Елена АЛЬМАЛИБРЕ, поэт, прозаик, переводчик (Ростов-на-Дону)

Ранняя математика

(Рассказ)

— Папа! Кушать… — канючил Антоша, в полтора года освоив основное слово для выживания. — Где мама?

— Мама на работе, Антон Павлович, — угрюмо ответил Павел Платонович, — Любовь к Чехову прививает… — добавил он себе под нос, проговаривая ревность к великому писателю.

 

Они прошли по тихой кленовой аллее до церкви. Привычно поднялись по широким низким ступеням (казалось, размеры их были точно рассчитаны так, чтобы и стар, и мал мог по ним взобраться поближе к небу). Павел Платонович машинально осенил себя крестным знамением и вошёл под тёмные своды. В носу защекотало от резкого запаха ладана. Глаза, казалось, почти различали густой от горячего воска воздух, в котором чудесным образом мешались мёд, золотой цвет икон и молитвы.

Как и во время своего самого первого визита в церковь, который Павел Платонович (тогда ещё маленький Павлуша) отчего-то запомнил на всю жизнь, он чихнул, громко и с тонким присвистом в конце. Прихожане с полуприкрытыми веками в мягком свечном свете вздрогнули, открыли глаза и обернулись, не то с укором, не то с любопытством. Даже иконы словно все разом посмотрели на Павла Платоновича.

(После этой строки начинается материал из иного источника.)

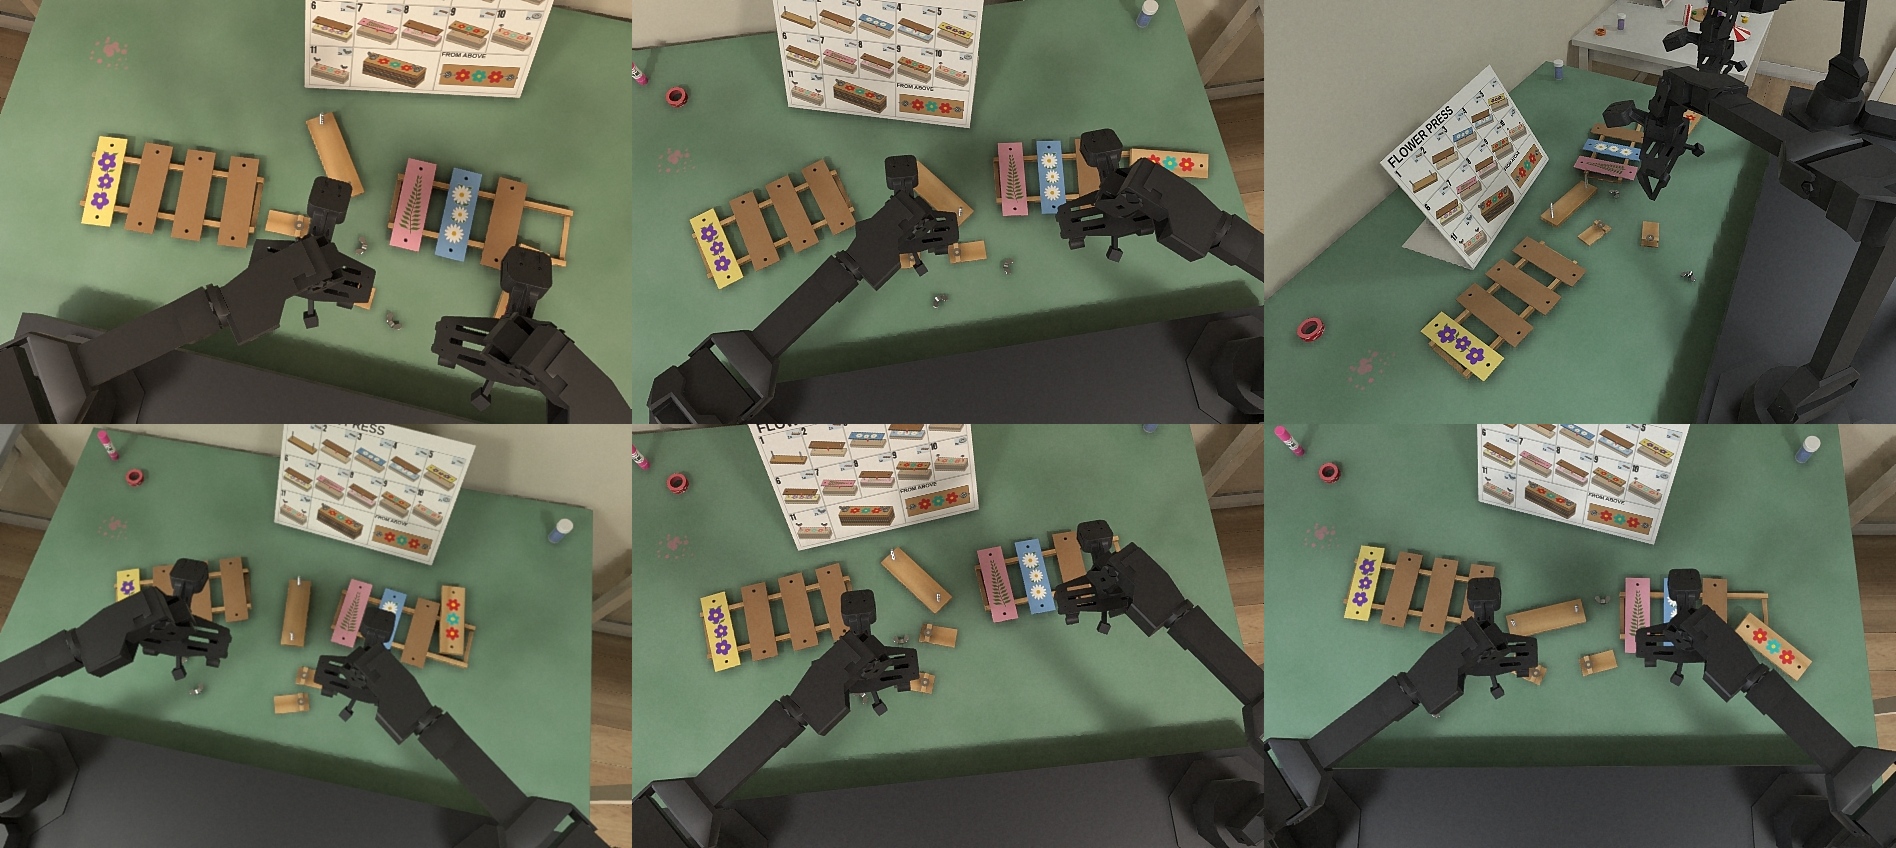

— Бес вышел! — как и тридцать лет назад громким басом отозвался отец Платон (церковный батюшка и отец Павлуши, изрядно подросшего с тех пор). Он мог безошибочно узнавать сына по чиху. Выйдя из-за алтаря, батюшка подошёл к сыну, улыбнулся внуку.

— Ну что, Антон, растёшь?

Антоша, не изменившись в лице, посмотрел вверх, откуда раздавался низкий голос родного дедушки и проскулил:

— Кушать…

Батюшка было захохотал, но осёкся и увлёк Антошу за собой.

—  Не пост вроде, а дитё голодное…

— Вера не покормила… — стал оправдываться Павел Платонович, вспоминая, как утром жена Вера, проспав, впопыхах собрала сумку и умчалась вести уроки литературы в местной школе, где Павел Платонович преподавал математику. Расписание уроков для молодых родителей подгадали так, чтобы кто-то из них мог оставаться «нянчить» Антошу. А вначале было слово – точнее, батюшка Платон замолвил словечко за сына с невесткой, чтобы руководство школы отнеслось к молодым родителям по-христиански.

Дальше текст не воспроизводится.